Je crois que les signataires de la lettre ouverte Un Québec numérique, qu’attendons-nous? font – en grande partie – fausse route. Et ce, malgré le respect et/ou l’amitié que j’ai pour plusieurs d’entre eux. (Si vous ne savez pas de quoi je parle, la lettre est publiée sur le site de La Presse et évoquée sur ceux de Les Affaires et de Le Devoir)

C’est assez déstabilisant pour moi d’être aussi d’accord avec le constat posé par les signataires et aussi en désaccord avec certaines de leurs propositions de solution!

Ce n’est pas vrai que l’évolution numérique de la machine administrative québécoise passe par la création d’organismes gouvernementaux et paragouvernementaux additionnels. Une Agence du numérique? Un Conseil national du numérique? Merci mais non merci!!!

Alors quoi? Je suis un luddite qui préfèrerait que l’administration publique se face en version papier-et-crayon? Bien sûr que non.

Mon raisonnement est le suivant : les changements viennent des gens, pas des organisations.

Prenons le cas de nos voisins du Sud, ont-ils eu besoin d’organisations (qui, on le sait, une fois créées n’aspirent qu’à prendre de l’expansion) de ce type pour effectuer un virage numérique? Non. Ils ont adopté une stratégie pour un gouvernement numérique qui imagine une façon de réinventer le gouvernement afin de mieux servir la population américaine. Et cette stratégie a des impacts concrets sur chacun des ministères et chacune des organisations gouvernementales.

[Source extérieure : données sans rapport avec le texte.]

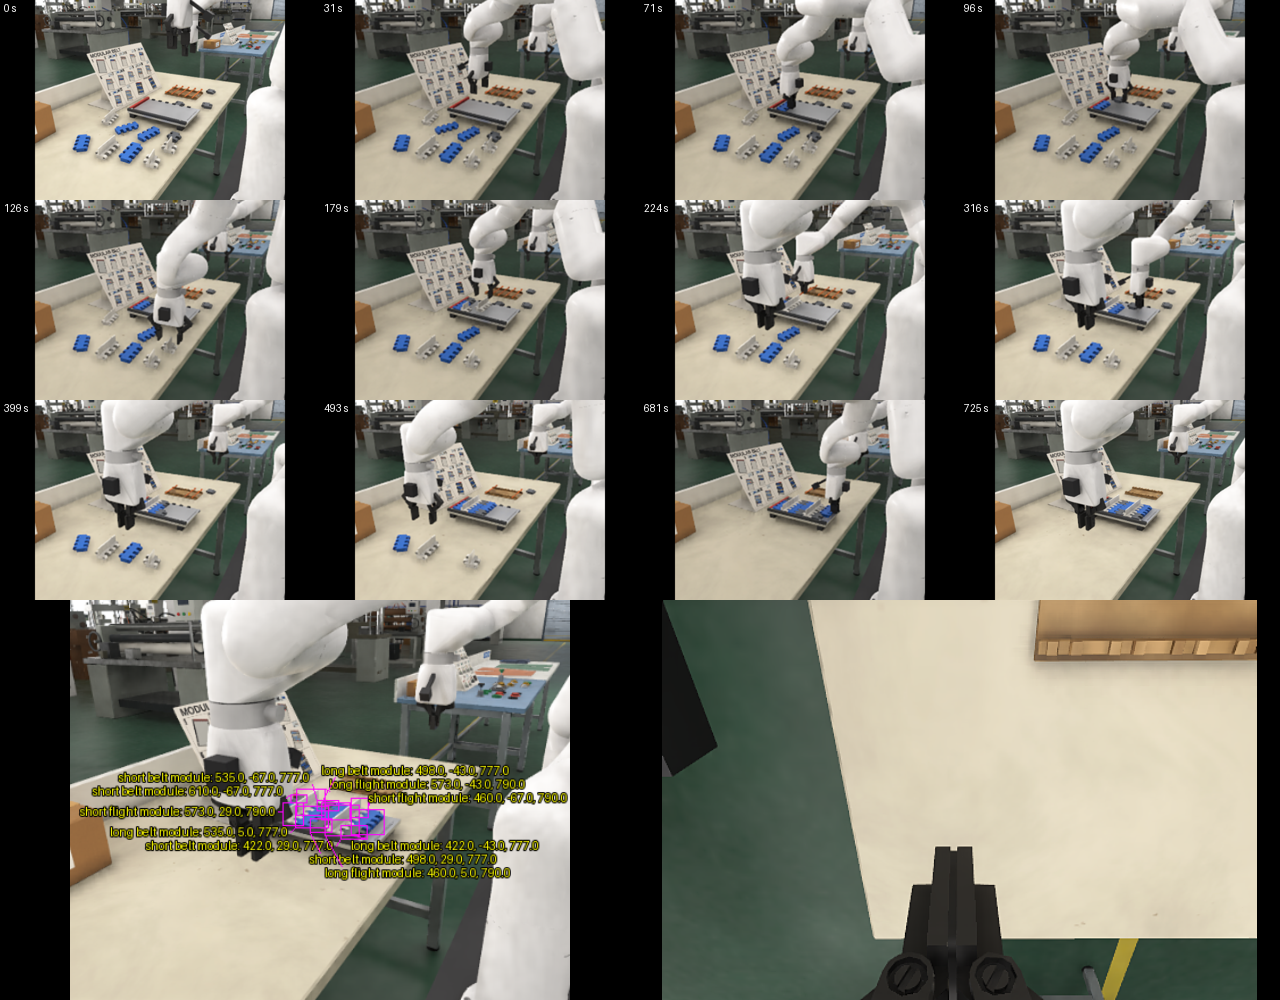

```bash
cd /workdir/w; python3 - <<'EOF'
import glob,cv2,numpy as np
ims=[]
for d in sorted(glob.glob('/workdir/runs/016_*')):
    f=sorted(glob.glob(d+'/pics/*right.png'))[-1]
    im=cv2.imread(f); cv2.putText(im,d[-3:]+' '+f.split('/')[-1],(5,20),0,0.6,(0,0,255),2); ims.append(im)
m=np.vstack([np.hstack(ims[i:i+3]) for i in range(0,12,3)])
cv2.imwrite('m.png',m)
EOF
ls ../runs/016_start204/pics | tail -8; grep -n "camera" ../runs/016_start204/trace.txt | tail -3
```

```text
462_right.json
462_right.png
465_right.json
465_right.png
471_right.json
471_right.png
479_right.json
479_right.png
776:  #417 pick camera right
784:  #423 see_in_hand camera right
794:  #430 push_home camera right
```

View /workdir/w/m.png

D’ailleurs, si le gouvernement du Québec la prenait, la traduisait et la mettait en application telle quelle, je crois qu’on serait pas mal plus sur la bonne voie plutôt que passer deux ans à créer une nouvelle agence et un nouveau conseil. Non?

Conclusion : si Mme Marois, M. Marceau et M. Bédard avait une réelle volonté d’imprimer un virage numérique à l’État québécois, celui-ci se prendrait. Pas besoins de plus de bureaucratie (en fait, probablement que s’il y en avait moins, ça irait encore plus vite!).

Prenons un autre exemple, un exemple qui fait sourire, mais aussi qui révèle une vraie volonté d’humaniser les communications. Vous connaissez le cas du compte Twitter officiel de la Suède (@Sweden) qui est animé à chaque semaine par une personne différente? Est-ce que vous pensez que c’est une nouvelle patente-à-gosses de fonctionnaires «numériques» qui a suggéré ça? Non.

Cela étant dit, je suis bien d’accord avec l’idée d’un «forum de participation citoyenne indépendant du gouvernement » (mais il n’y a rien qui nous empêche de le faire dès maintenant!) et avec l’investissement dans le déploiement de réseaux à très haute vitesse gérées selon les règles «OpenAccess».

Par contre, j’ai souri en lisant la proposition pour «investir prioritairement dans le savoir, et non dans l’avoir, c’est-à-dire principalement dans les transferts et la mutualisation des connaissances ». Je n’ai pu m’empêcher de me demander combien le gouvernement du Québec investissait dans la mission de l’éducation. Ce sont 15 975 500 000 $. Plus de 25% du budget 2012-13. Une augmentation de 2,2% sur l’année précédente. Et je pense que ça n’inclut pas la part des budgets des commissions scolaires qui proviennent de la taxe scolaire!

Cela étant dit, je crois qu’il faut remercier Mario Asselin, René Barsalo, Michelle Blanc, Cyrille Béraud, Sylvain Carle, Michel Cartier, Monique Chartrand, Michel Chioini, Jean-François Gauthier, Vincent Gautrais, Hervé Fisher, Claude Malaison et Monique Savoie pour leur contribution à ce qu’on parle un peu plus d’un plan numérique pour le Québec, tout en espérant que leurs proposition ne seront pas toutes adoptées.